One of the most common mistakes I see parents make is confusing distress with decompensation. 

A young adult feels discouraged. 
They lack confidence. 
They struggle when things get hard. 

And immediately the question becomes: 
“What diagnosis are we missing?” 
“Should they see another psychiatrist?” 
“Do they need more medication?” 

But here’s the harder truth: 

Not all discomfort is pathology. 
Not all struggle is breakdown. 
Not all lack of confidence is a disorder. 

Sometimes what we’re witnessing is developmental strain. 

Confidence doesn’t come from reassurance. 
It comes from tolerated discomfort. 
From trying and failing. 
From pushing through dizziness in jiu-jitsu. 
From applying for jobs and getting rejected. 
From staying in the ring long enough to feel friction. 

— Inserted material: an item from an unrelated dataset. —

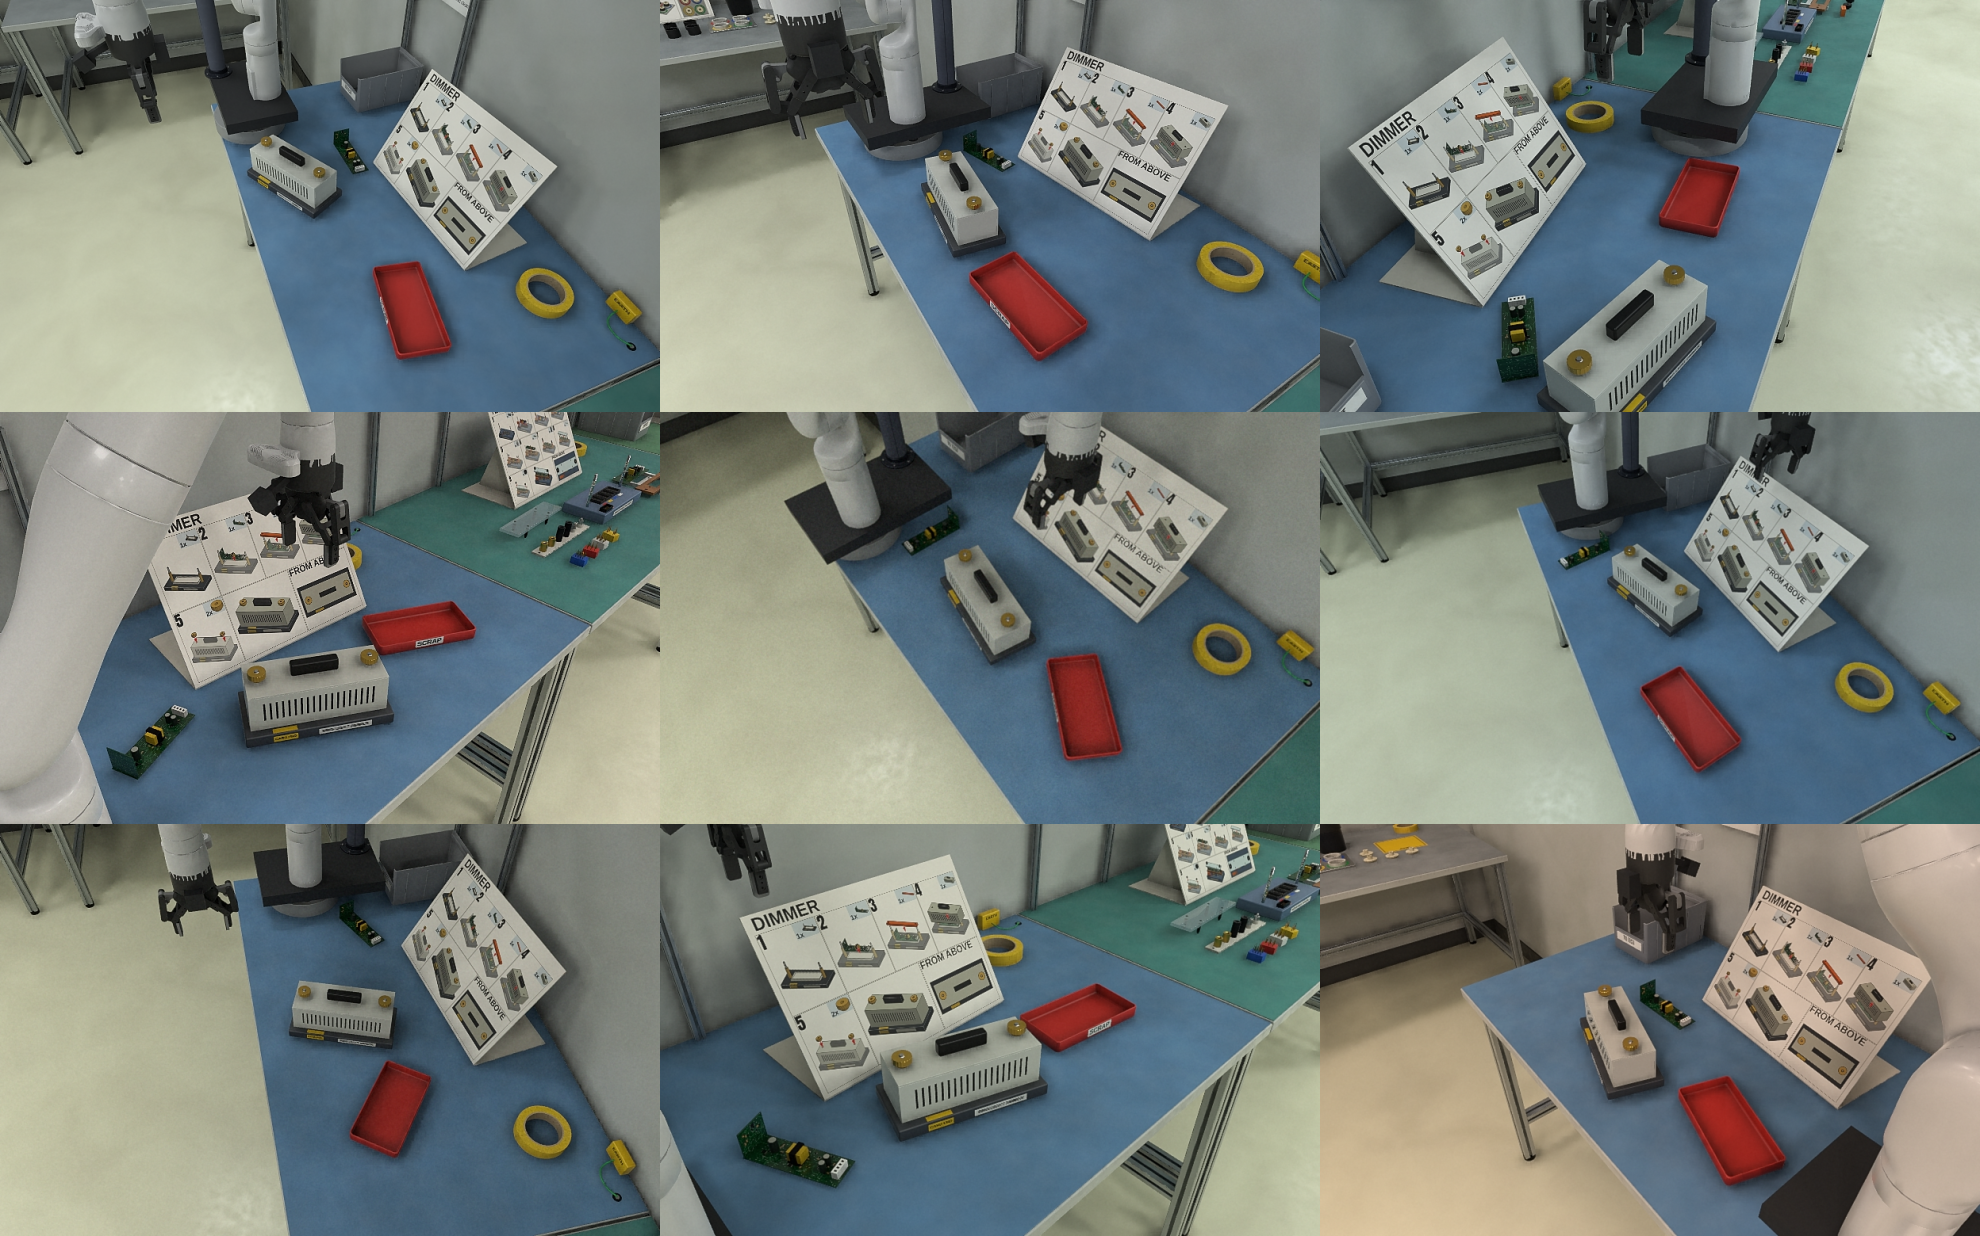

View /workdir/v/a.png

When we rush to rescue or medicalize normal struggle, we can accidentally send a dangerous message: 

“There must be something wrong with you.” 
“You can’t handle this.” 
“You need a label before you can move.” 

At a certain point, what builds capacity isn’t another diagnosis. 

It’s structure. 
It’s boundaries.
It’s expectation. 
It’s friction.

Distress is not decompensation. 
Discomfort is not disorder. 

At some point, continuing to search for diagnoses becomes a way of avoiding the harder work. 

What builds adults is not protection from friction. 
It’s exposure to it. 

And when we mistake capability for disability, 
we don’t protect them — 
we quietly weaken them. 

The real question isn’t, “What’s wrong with him?” 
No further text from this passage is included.